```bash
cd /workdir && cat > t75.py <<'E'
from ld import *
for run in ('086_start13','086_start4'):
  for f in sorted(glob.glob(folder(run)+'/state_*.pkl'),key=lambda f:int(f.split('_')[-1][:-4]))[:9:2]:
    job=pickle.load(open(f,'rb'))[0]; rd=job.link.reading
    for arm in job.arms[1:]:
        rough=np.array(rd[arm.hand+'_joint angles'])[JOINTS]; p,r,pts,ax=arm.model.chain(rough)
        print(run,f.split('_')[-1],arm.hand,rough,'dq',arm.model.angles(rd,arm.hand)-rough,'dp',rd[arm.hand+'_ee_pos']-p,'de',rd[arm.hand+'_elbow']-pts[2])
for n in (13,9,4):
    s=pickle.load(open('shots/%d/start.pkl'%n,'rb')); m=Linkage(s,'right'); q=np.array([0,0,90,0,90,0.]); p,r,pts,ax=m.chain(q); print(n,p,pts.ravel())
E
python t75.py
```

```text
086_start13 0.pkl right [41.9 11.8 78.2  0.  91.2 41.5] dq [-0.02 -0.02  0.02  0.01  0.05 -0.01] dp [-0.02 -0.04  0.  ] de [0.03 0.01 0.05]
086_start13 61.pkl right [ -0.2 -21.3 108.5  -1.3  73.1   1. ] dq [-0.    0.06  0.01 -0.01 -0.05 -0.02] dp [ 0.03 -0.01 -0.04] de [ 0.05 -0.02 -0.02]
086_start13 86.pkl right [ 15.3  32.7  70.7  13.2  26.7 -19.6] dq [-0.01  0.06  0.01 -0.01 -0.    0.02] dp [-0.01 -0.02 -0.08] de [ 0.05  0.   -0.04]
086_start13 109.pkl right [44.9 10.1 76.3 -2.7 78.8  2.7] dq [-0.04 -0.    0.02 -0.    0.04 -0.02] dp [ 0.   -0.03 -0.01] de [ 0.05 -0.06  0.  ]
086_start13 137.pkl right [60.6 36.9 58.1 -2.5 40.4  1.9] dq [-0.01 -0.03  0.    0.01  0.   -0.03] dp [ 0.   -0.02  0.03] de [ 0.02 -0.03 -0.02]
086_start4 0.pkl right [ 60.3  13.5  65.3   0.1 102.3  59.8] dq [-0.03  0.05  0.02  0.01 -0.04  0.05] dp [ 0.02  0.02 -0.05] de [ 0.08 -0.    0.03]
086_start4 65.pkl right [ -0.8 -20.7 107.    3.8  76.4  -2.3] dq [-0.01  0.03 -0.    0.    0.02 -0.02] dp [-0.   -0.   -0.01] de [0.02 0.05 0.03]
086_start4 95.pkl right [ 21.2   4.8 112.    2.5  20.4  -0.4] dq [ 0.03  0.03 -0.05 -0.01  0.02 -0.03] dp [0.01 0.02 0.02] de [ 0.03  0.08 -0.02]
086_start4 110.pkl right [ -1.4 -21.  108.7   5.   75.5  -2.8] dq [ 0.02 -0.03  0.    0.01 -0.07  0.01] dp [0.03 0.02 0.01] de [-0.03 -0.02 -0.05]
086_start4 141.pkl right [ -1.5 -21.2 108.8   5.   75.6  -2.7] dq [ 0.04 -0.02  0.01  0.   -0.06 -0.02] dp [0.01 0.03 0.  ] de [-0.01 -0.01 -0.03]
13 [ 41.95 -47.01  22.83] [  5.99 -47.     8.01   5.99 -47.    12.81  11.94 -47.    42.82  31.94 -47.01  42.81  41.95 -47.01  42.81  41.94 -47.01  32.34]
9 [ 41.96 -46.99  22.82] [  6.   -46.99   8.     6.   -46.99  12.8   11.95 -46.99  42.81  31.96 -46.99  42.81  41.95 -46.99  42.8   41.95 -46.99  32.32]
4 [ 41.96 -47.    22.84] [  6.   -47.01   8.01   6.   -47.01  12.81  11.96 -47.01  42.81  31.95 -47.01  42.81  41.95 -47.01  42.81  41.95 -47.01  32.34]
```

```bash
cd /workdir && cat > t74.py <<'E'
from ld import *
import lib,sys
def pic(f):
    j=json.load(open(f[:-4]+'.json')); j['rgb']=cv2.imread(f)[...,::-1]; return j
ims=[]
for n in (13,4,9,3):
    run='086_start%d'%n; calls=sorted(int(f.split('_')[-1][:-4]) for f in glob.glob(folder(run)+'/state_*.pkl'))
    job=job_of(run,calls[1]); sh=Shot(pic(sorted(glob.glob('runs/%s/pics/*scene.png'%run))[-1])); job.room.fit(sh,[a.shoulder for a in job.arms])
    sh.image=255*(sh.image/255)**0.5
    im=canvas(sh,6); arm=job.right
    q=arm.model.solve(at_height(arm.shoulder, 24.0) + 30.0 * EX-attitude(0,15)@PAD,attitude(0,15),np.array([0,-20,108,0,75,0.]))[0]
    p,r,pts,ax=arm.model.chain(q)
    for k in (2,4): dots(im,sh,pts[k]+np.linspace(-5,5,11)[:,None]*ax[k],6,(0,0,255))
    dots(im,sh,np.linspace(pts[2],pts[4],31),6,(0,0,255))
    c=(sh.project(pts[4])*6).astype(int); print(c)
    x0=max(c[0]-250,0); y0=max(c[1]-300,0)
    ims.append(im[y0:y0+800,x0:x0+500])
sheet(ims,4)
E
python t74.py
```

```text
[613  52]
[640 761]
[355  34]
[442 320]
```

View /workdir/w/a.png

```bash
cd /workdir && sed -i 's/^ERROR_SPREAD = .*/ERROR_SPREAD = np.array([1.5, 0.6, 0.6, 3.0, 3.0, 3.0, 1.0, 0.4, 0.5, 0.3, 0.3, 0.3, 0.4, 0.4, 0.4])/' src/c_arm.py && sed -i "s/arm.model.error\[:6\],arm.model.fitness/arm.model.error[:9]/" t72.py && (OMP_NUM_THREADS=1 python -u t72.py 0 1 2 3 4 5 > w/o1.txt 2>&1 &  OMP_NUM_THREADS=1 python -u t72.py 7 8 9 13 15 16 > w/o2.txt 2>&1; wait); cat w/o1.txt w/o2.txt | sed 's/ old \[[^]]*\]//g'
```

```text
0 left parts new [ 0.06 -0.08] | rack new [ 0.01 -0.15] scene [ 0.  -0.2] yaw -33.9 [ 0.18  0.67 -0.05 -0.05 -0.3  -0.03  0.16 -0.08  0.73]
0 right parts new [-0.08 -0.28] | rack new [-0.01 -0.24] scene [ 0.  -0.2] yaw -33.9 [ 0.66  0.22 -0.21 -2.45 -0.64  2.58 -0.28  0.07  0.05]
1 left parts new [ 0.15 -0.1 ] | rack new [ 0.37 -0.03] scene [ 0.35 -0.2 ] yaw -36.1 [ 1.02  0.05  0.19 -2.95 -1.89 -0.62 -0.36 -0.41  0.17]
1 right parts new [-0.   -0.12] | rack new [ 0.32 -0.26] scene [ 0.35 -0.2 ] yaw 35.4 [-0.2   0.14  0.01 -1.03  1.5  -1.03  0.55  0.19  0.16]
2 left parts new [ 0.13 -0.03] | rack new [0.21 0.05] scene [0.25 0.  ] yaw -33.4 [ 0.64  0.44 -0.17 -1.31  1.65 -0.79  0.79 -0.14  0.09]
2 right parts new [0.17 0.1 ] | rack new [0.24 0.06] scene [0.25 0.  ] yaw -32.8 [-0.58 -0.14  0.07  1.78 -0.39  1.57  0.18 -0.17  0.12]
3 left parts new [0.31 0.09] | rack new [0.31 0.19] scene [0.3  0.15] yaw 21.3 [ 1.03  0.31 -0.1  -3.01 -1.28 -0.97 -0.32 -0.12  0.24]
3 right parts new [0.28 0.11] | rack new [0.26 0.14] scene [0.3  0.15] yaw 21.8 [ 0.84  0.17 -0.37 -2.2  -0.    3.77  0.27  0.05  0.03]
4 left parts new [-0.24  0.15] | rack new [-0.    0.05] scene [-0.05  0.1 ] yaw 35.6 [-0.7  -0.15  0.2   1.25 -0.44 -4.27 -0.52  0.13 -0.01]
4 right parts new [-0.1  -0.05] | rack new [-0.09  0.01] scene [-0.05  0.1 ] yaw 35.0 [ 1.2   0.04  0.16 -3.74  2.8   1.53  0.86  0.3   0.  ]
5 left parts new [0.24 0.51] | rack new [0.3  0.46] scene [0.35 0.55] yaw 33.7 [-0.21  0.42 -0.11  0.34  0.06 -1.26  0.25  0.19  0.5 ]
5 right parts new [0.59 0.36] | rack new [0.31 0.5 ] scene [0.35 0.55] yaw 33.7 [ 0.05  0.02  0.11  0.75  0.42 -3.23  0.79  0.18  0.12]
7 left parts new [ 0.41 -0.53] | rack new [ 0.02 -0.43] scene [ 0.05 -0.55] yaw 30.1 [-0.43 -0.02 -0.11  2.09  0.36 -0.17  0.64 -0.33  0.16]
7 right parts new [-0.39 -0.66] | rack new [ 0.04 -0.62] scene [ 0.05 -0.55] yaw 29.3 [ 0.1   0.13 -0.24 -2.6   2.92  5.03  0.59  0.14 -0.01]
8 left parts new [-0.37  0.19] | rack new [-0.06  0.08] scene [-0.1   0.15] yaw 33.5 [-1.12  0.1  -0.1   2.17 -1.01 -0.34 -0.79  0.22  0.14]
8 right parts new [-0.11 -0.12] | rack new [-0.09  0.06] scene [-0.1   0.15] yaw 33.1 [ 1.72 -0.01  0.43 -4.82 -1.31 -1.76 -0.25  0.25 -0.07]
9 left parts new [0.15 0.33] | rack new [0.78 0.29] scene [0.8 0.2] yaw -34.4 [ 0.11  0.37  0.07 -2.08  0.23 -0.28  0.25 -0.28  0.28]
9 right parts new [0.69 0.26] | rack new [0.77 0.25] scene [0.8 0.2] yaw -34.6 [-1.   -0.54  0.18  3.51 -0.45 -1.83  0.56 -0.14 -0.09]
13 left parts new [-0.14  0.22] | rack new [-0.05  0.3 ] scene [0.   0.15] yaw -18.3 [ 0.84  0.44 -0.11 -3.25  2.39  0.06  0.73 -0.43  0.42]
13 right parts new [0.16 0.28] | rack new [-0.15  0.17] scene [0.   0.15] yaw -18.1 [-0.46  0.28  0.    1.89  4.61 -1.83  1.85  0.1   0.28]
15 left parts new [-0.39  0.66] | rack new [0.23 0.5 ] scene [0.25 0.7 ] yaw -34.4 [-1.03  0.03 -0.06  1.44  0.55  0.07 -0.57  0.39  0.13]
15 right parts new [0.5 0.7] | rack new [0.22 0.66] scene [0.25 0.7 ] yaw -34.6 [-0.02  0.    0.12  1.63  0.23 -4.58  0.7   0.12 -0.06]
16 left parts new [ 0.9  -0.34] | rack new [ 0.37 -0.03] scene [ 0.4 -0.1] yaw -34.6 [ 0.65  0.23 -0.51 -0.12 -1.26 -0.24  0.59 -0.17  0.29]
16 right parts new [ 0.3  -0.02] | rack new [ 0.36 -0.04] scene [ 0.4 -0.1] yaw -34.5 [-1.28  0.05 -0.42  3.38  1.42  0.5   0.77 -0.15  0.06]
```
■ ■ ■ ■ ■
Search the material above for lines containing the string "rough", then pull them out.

        rough=np.array(rd[arm.hand+'_joint angles'])[JOINTS]; p,r,pts,ax=arm.model.chain(rough)
        print(run,f.split('_')[-1],arm.hand,rough,'dq',arm.model.angles(rd,arm.hand)-rough,'dp',rd[arm.hand+'_ee_pos']-p,'de',rd[arm.hand+'_elbow']-pts[2])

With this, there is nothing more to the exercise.